Кто сказал, что человеческая природа в состоянии вынести это без сумасшествия...»
Жить оставалось считанные минуты, а «кругом народ, крик, шум, десять тысяч лиц, десять тысяч глаз, — все это надо перенести...». По «воспоминаниям» же III отделения, «народа было на Семеновском плацу до 3000 человек; все было тихо, и все были проникнуты особенным вниманием». Но и эту тишину нужно было перенести... И он стоял. Молча, безропотно, смиренно. Он — недавний политический бунтарь, свято веривший в свое необыкновенное будущее, мечтавший о спасении отечества...
Вспоминая через много-много лет то далекое, но вечно памятное ему время, Достоевский писал: тогда я «твердо был уверен, что будущее все-таки мое и что я один ему господин».
Господин, безропотно ждущий своей очереди к позорному столбу?
Раб, тысячу раз раб... Еще несколько минут — и... Скорее бы... И это все? Вся жизнь, все 27 лет — ради этих минут безысходного унижения, всенародного поругания, беспомощной безответности?
Затем ли тогда даны были тебе сердце, и талант, и слово, к которому уже прислушивались и по нему узнавали среди сотен других? И муки душевные, и радости, и встречи — зачем все это и что все это значит — перед лицом последнего, предсмертного страдания? И не сойти с ума? И не умереть духовно? И не презирать себя потом за эти минуты смиренного ожидания приговора, вынесенного чужими ему людьми, не могущими понять ни его самого, ни его страданий, ни его надежд... «Господи, зачем ты оставил меня в эти минуты?»
Величайшее смирение, но и величайшая гордыня. Может быть, уже и тогда, в те роковые минуты, не мыслью даже, но ощущением, подсознанием сравнил он свой эшафот с Голгофой, прозрел в великом своем позоре унижения путь к духовному воскресению?
Один из осужденных вместе с ним, Ф. Н. Львов, рассказывал позднее, что, пока еще шли приготовления к казни, они могли переговариваться вполголоса, у большей части была на лице неизъяснимо спокойная улыбка.

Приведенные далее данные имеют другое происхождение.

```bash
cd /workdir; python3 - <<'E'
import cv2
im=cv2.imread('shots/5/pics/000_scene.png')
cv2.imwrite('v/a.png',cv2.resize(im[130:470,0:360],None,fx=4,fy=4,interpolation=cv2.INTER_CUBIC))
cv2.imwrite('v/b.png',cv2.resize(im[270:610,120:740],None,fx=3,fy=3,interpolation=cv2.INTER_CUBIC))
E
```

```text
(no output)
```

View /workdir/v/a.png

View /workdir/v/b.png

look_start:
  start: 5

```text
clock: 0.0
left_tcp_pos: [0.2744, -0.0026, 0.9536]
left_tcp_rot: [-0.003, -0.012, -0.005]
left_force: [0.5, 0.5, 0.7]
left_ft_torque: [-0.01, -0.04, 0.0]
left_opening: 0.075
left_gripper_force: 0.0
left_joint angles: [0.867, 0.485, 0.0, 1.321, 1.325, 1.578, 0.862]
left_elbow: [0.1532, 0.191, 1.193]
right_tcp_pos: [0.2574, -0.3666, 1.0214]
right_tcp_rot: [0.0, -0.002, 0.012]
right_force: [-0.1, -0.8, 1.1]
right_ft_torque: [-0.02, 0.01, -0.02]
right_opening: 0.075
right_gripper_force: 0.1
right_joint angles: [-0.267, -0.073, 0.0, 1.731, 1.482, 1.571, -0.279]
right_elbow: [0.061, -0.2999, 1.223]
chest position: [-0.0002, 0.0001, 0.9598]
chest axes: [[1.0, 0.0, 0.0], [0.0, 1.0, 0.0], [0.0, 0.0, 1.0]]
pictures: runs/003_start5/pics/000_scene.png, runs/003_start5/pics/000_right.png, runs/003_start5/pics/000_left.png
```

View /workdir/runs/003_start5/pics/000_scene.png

Достоевский вспоминал «Последний день осужденного на смерть» Виктора Гюго и, подойдя к Спешневу, сказал: «Мы будем вместе с Христом». — «Горстью пепла», — отвечал тот с усмешкой...
Достоевский переживал не казнь. Не только ее. Он ощущал Голгофу. Не в те ли мгновения и зачалось в чутком к тайнам человеческого бытия сознании Достоевского осмысление древней притчи как его, лично его переживания, состояния, судьбы: «Истинно, истинно глаголю вам, аще пшеничное зерно, падши в землю, не умрет, то останется одно; а если умрет, то принесет много плода»? И разве пушкинский Пророк, прежде чем получить право глаголом жечь сердца людей, не лежал «как труп в пустыне», с рассеченной мечом грудью и разве не было вынуто из нее его трепетное сердце человека?..
Предчувствие своего нового, не сказанного еще слова о мире и миру — пришедшее перед лицом смерти — требовало жизни, бунтовало: «Что, если бы не умирать! Что, если бы воротить жизнь, — какая бесконечность!.. Эта мысль у него наконец в такую злобу переродилась, что ему уж хотелось, чтобы его поскорей застрелили...» Но кто скажет ему: «Восстань... и виждь, и внемли»?
Раздалась команда снять шапки. Осужденные и без того стояли на 20-градусном морозе в легких весенних одеждах, в тех, в которых арестовали их жандармы в апреле, восемь месяцев назад. Но мороз почти не ощущался. Как будто и не было тела, как будто все: и тело, и нервы, сознание, сердце — слилось в один напряженный донельзя сгусток духа.
Что увиделось, что вспомнилось ему тогда, в эти несколько мгновений?
Была ли то неутоленная печаль материнских глаз? Они светили ему всю жизнь из дальних далей детства. И звуки родного голоса под тихий перебор гитары в желто-канареечной гостиной роняли в детскую душу первые семена еще неведомой грусти и неясного счастья.
«Это была женщина в высшей степени добрая, религиозная...» — такой запечатлелась она в семейном предании. Он всегда благоговейно отзывался о матери. К отцу относился с сыновней почтительностью, пожалуй, и любил его особой страдательной любовью, но память о нем хранила немало и тягостных отроческих впечатлений.
Старинные документы свидетельствовали ему, что род Достоевских пошел от Данилы Ивановича Ртищева 1 1 Служилые люди Ртищевы нередко поминались в документах юго-западной Руси XVI века как ее защитники от наступления католического Запада.
, которому пинский князь Федор Иванович из рода Ярославичей пожаловал грамоту на имение Полкотичи и часть села Достоева в Пинском повете, к северо-востоку от Пинска, в междуречье Пины и Яцольды.